Ora, ad analizzare il contenuto del provvedimento, sul quale peraltro il presidente della Repubblica Sergio Mattarella l’11 settembre scorso aveva mosso rilievi formali ritenendo  la modifica di alcune norme del Codice della Strada non attinenti con la legge di conversione del Decreto Semplificazioni in cui esse sono state inserite, si tirano comunque fuori poche novità. 

Tra queste senz’altro l’introduzione della corsia ciclabile per realizzare il doppio senso ciclistico, ovvero una corsia su strada a senso unico che consenta ai ciclisti di muoversi nel senso di marcia opposto a quello delle auto.  Bene poi l’idea di blindare la cosiddetta ‘strada scolastica‘ e quella ‘ciclabile’, mettendo pressing per la loro realizzazione in modo più semplificato da qui in avanti. Quindi il punto sugli autovelox in molte strade, un provvedimento che vorrebbe scongiurare gli eccessi di velocità in punti delicati sparsi un po’ ovunque, non solo su grandi arterie. Al momento, però, ci sono criteri generici e non un chiaro.. ‘facciamo così e basta’.

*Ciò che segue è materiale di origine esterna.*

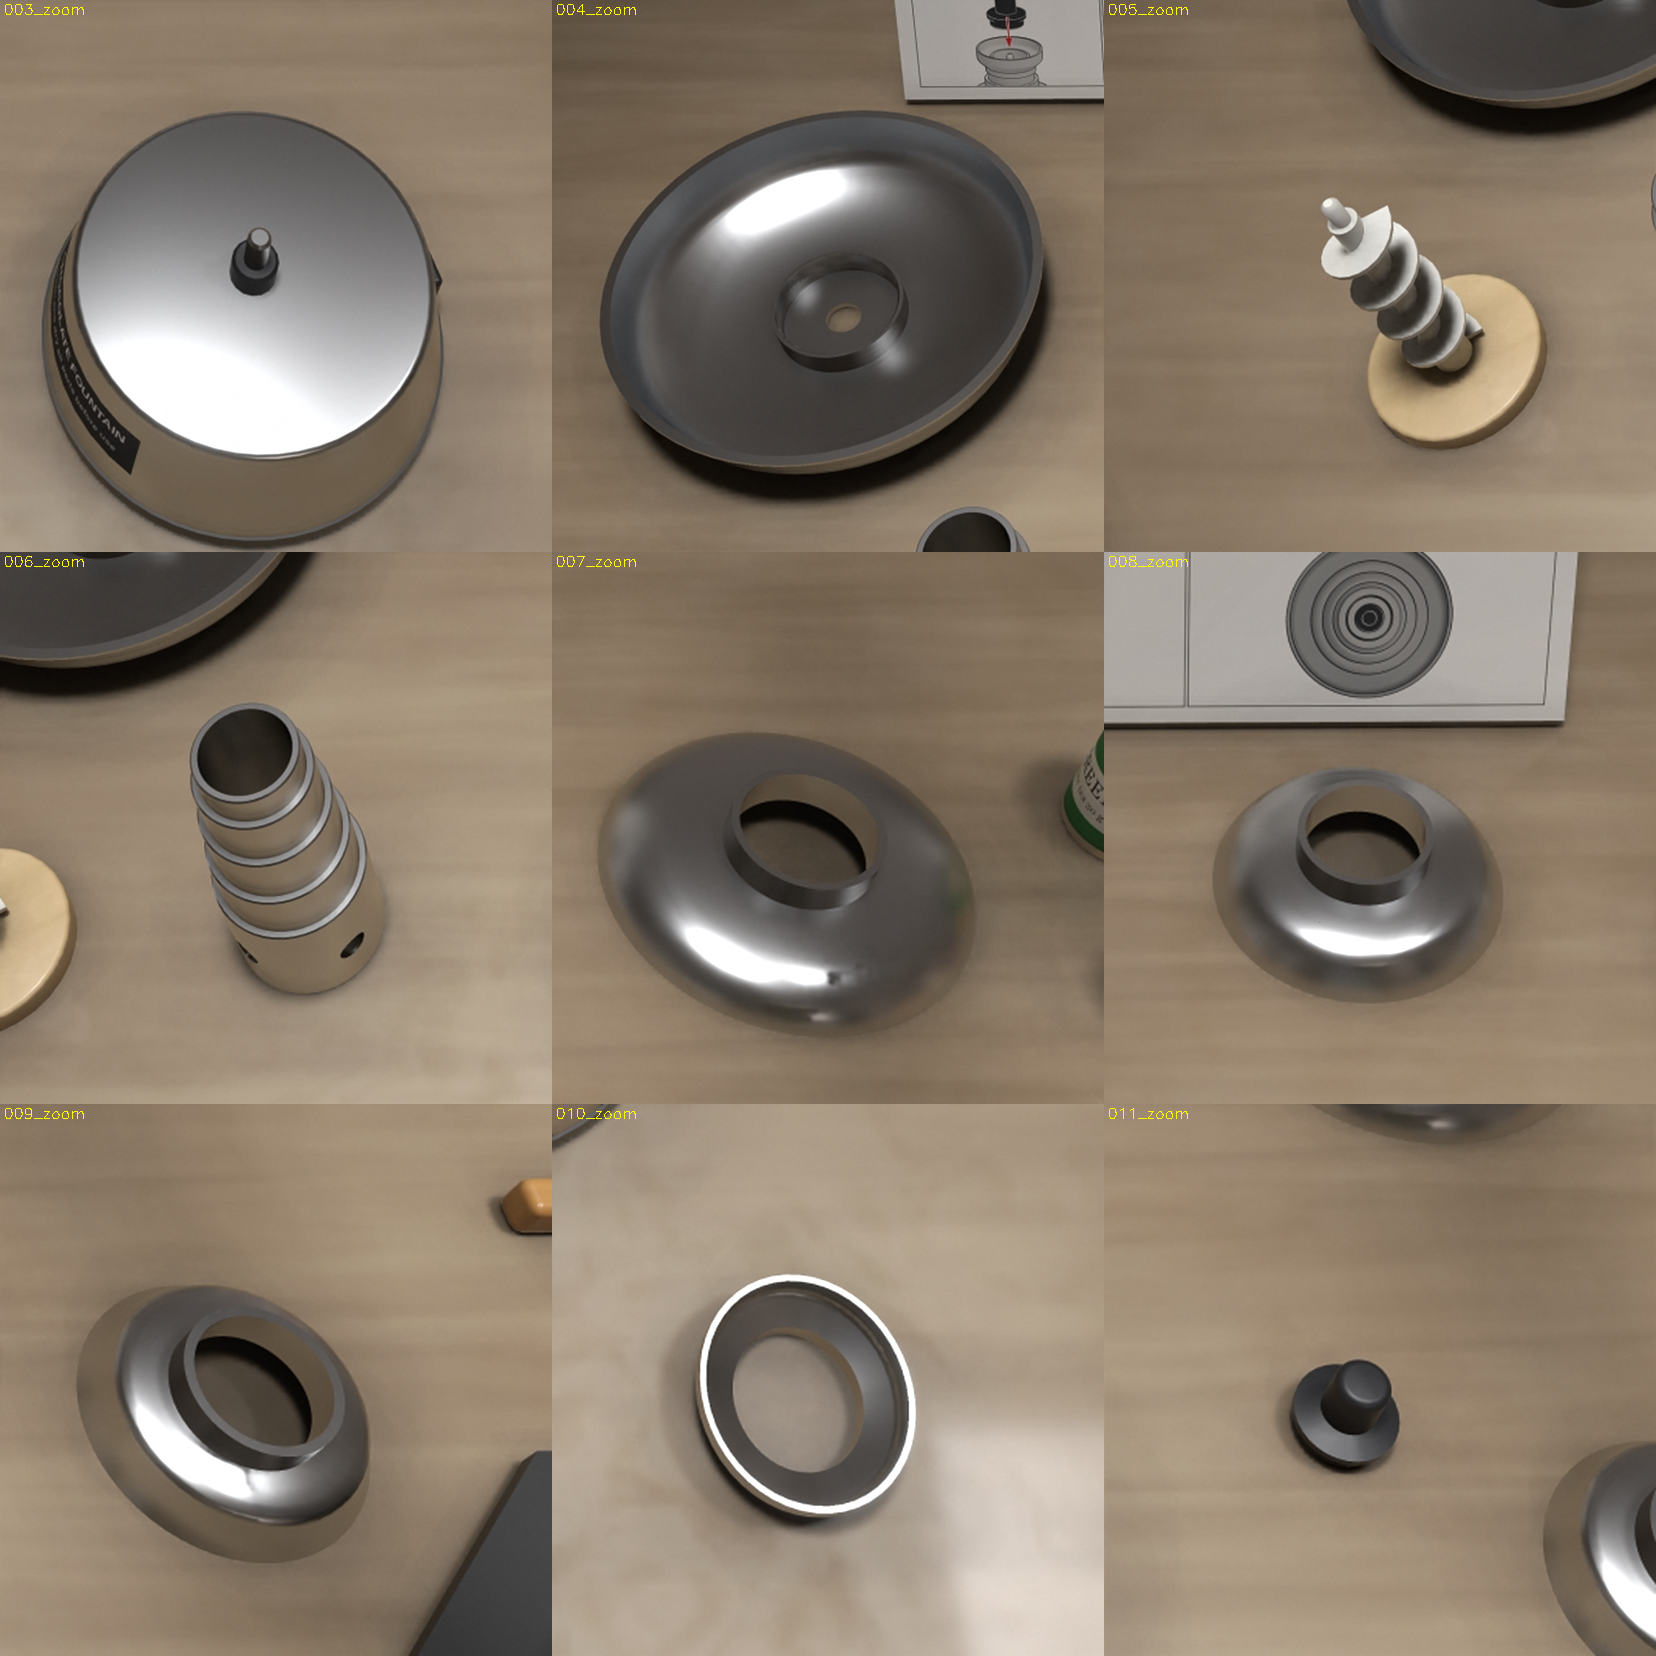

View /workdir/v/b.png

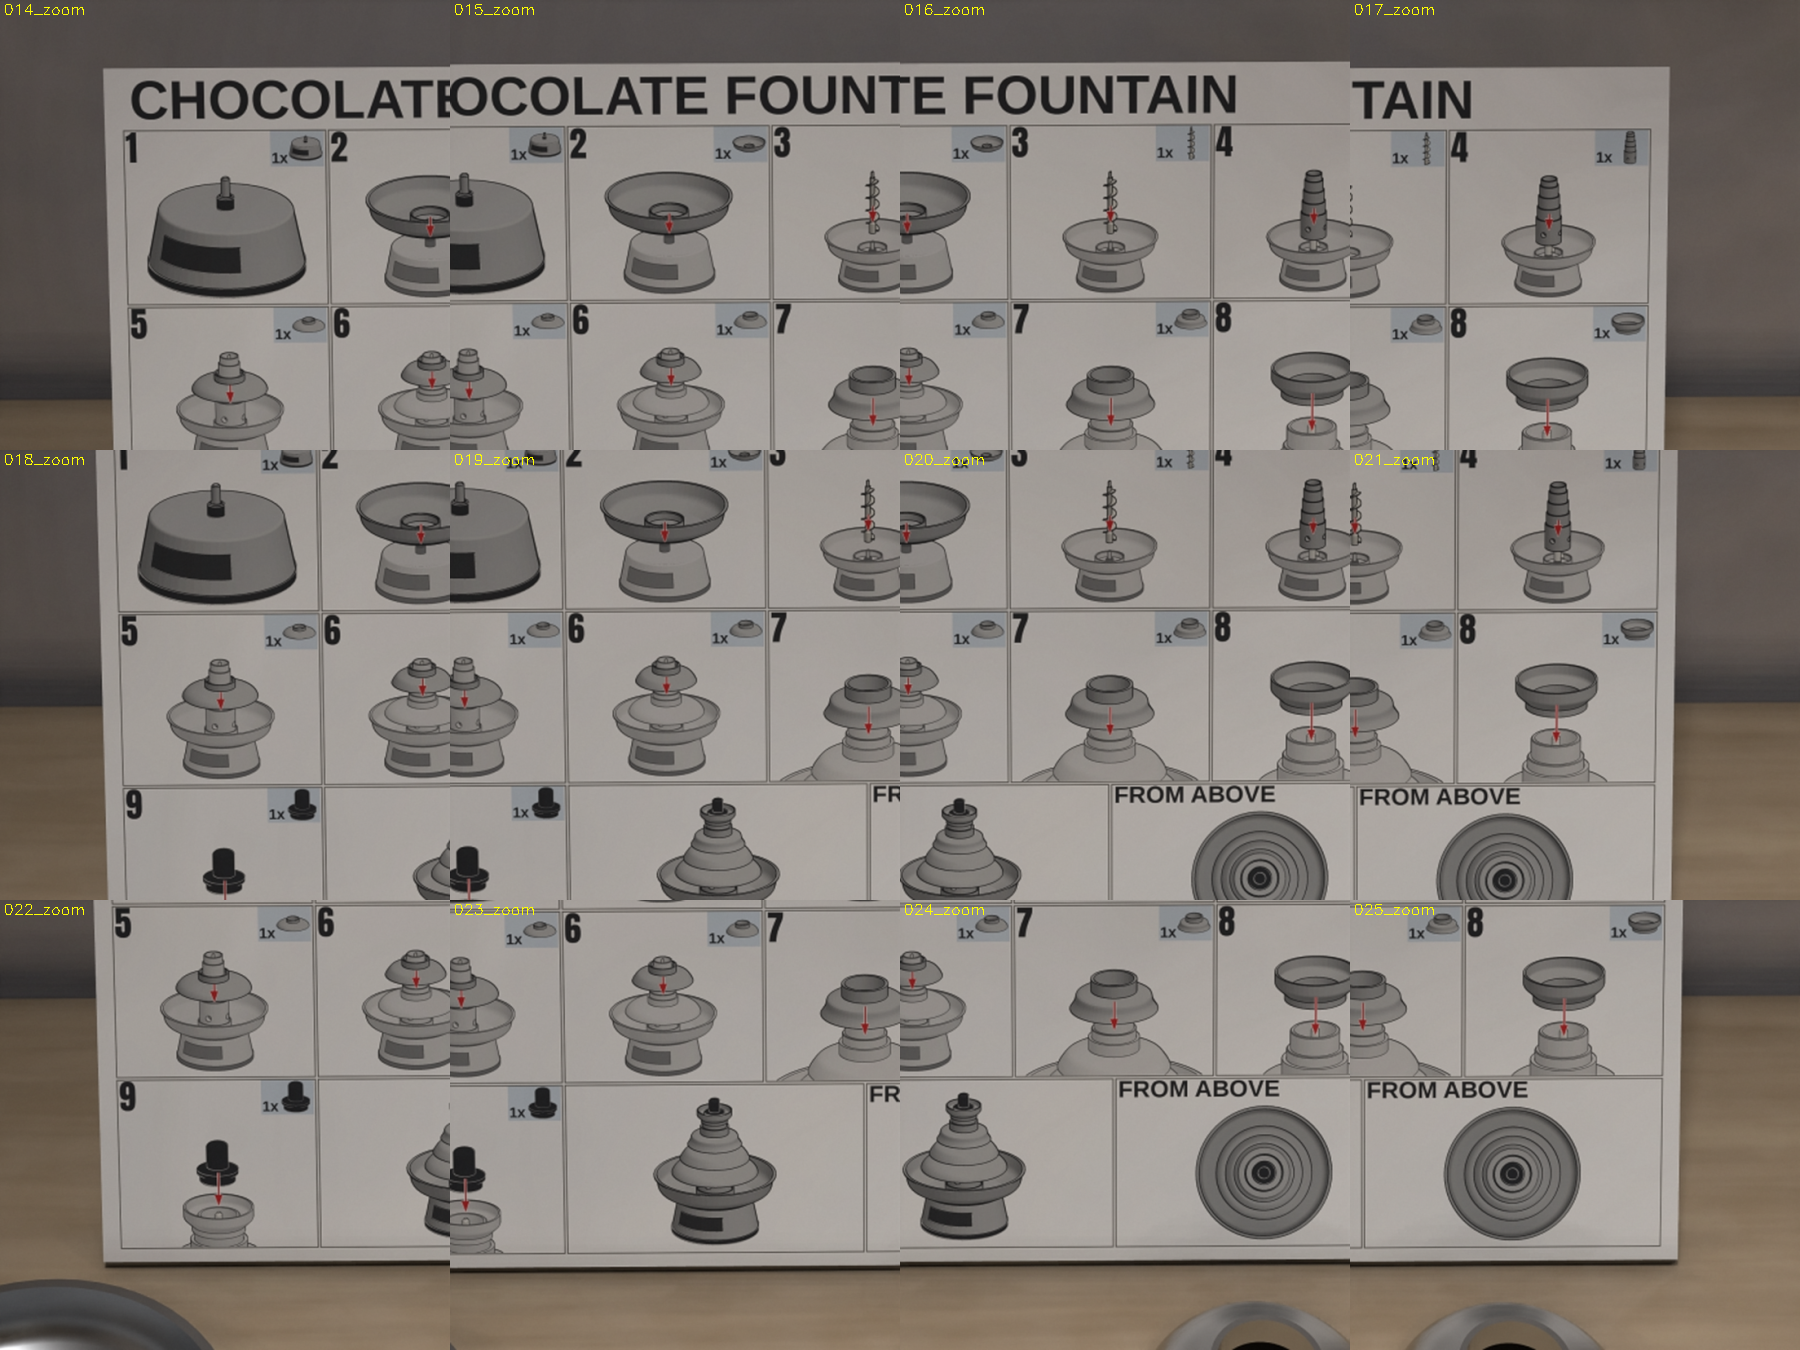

Come al solito, dal nostro piccolo osservatorio e da appassionati della materia, ci limitiamo ad augurarci che queste fratture si possano ricomporre e che torni presto il buonsenso, non un ‘muro contro muro’. La ricetta di un possibile compromesso storico tra due e quattro ruote passa attraverso un confronto, non il solito scontro, tra le parti. Al momento, però, occupandoci di vita a due ruote, non possiamo non registrare le attuali asimmetrie che corrono (in tutti i sensi) tra l’automotive e il resto del mondo. Troppe le auto in città e ancora pochi, troppo pochi gli investimenti nel trasporto pubblico. Ci si deve proteggere dal Covid? E allora si sforzi al massimo la macchina pubblica mista al privato e si implementi l’offerta di treni regionali, autobus e metro, mettendo sempre più in difficoltà chi non intende proprio rinunciare all’auto per andare in ufficio o per altri motivi. Come? Attraverso la commutazione/integrazione con la bici a pedalata assistita e il monopattino elettrico: perché no? Infine, cercare sempre più intesa proprio con i nuovi ‘carriers’, i fornitori di servizi in sharing, per coprire una quota parte del costo di eventuali abbonamenti e rendere finalmente competitivi tutti i mezzi di mobilità dolce. Altro che muro contro muro: qui serve visione, logica e buon senso. Un Piano Marshall: come nell’immediato dopoguerra.